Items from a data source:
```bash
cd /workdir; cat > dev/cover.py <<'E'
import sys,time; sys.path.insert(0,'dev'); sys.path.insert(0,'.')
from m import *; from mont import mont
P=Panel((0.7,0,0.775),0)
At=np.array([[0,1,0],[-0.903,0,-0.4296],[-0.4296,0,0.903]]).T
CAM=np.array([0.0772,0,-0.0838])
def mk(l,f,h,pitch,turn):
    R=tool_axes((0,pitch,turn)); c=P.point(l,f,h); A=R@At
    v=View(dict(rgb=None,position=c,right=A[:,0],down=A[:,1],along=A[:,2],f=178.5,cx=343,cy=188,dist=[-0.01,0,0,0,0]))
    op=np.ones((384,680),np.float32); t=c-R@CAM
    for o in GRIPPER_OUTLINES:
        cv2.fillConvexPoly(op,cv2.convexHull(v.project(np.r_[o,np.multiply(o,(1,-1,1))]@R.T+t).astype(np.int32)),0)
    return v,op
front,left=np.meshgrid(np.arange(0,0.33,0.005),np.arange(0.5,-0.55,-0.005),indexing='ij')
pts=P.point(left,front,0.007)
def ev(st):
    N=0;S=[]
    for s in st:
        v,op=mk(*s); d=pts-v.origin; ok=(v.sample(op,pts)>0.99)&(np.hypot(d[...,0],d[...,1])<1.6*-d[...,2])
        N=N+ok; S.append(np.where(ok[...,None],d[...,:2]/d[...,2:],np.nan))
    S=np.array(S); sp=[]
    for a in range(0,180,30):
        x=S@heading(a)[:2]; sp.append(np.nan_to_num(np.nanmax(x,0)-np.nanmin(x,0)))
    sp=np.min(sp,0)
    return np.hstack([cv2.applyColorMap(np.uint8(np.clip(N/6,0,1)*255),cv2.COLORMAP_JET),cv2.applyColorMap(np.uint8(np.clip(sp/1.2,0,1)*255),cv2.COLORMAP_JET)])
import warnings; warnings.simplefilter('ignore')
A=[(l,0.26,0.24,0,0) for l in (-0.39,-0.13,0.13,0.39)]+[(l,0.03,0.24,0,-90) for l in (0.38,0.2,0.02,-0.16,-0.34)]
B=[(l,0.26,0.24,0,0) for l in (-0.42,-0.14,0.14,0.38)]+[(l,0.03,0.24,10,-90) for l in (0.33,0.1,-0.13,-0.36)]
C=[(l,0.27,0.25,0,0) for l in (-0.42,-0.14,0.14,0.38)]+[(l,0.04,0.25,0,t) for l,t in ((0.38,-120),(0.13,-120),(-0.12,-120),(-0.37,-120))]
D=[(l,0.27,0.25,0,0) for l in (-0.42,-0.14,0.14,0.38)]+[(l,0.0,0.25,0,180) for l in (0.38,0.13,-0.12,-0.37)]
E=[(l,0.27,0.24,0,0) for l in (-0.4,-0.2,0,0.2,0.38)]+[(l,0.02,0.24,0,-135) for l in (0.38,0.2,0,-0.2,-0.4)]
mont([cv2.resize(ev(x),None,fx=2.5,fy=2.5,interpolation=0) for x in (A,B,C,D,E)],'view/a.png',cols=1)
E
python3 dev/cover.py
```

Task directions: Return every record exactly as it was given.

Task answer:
```bash
cd /workdir; cat > dev/cover.py <<'E'
import sys,time; sys.path.insert(0,'dev'); sys.path.insert(0,'.')
from m import *; from mont import mont
P=Panel((0.7,0,0.775),0)
At=np.array([[0,1,0],[-0.903,0,-0.4296],[-0.4296,0,0.903]]).T
CAM=np.array([0.0772,0,-0.0838])
def mk(l,f,h,pitch,turn):
    R=tool_axes((0,pitch,turn)); c=P.point(l,f,h); A=R@At
    v=View(dict(rgb=None,position=c,right=A[:,0],down=A[:,1],along=A[:,2],f=178.5,cx=343,cy=188,dist=[-0.01,0,0,0,0]))
    op=np.ones((384,680),np.float32); t=c-R@CAM
    for o in GRIPPER_OUTLINES:
        cv2.fillConvexPoly(op,cv2.convexHull(v.project(np.r_[o,np.multiply(o,(1,-1,1))]@R.T+t).astype(np.int32)),0)
    return v,op
front,left=np.meshgrid(np.arange(0,0.33,0.005),np.arange(0.5,-0.55,-0.005),indexing='ij')
pts=P.point(left,front,0.007)
def ev(st):
    N=0;S=[]
    for s in st:
        v,op=mk(*s); d=pts-v.origin; ok=(v.sample(op,pts)>0.99)&(np.hypot(d[...,0],d[...,1])<1.6*-d[...,2])
        N=N+ok; S.append(np.where(ok[...,None],d[...,:2]/d[...,2:],np.nan))
    S=np.array(S); sp=[]
    for a in range(0,180,30):
        x=S@heading(a)[:2]; sp.append(np.nan_to_num(np.nanmax(x,0)-np.nanmin(x,0)))
    sp=np.min(sp,0)
    return np.hstack([cv2.applyColorMap(np.uint8(np.clip(N/6,0,1)*255),cv2.COLORMAP_JET),cv2.applyColorMap(np.uint8(np.clip(sp/1.2,0,1)*255),cv2.COLORMAP_JET)])
import warnings; warnings.simplefilter('ignore')
A=[(l,0.26,0.24,0,0) for l in (-0.39,-0.13,0.13,0.39)]+[(l,0.03,0.24,0,-90) for l in (0.38,0.2,0.02,-0.16,-0.34)]
B=[(l,0.26,0.24,0,0) for l in (-0.42,-0.14,0.14,0.38)]+[(l,0.03,0.24,10,-90) for l in (0.33,0.1,-0.13,-0.36)]
C=[(l,0.27,0.25,0,0) for l in (-0.42,-0.14,0.14,0.38)]+[(l,0.04,0.25,0,t) for l,t in ((0.38,-120),(0.13,-120),(-0.12,-120),(-0.37,-120))]
D=[(l,0.27,0.25,0,0) for l in (-0.42,-0.14,0.14,0.38)]+[(l,0.0,0.25,0,180) for l in (0.38,0.13,-0.12,-0.37)]
E=[(l,0.27,0.24,0,0) for l in (-0.4,-0.2,0,0.2,0.38)]+[(l,0.02,0.24,0,-135) for l in (0.38,0.2,0,-0.2,-0.4)]
mont([cv2.resize(ev(x),None,fx=2.5,fy=2.5,interpolation=0) for x in (A,B,C,D,E)],'view/a.png',cols=1)
E
python3 dev/cover.py
```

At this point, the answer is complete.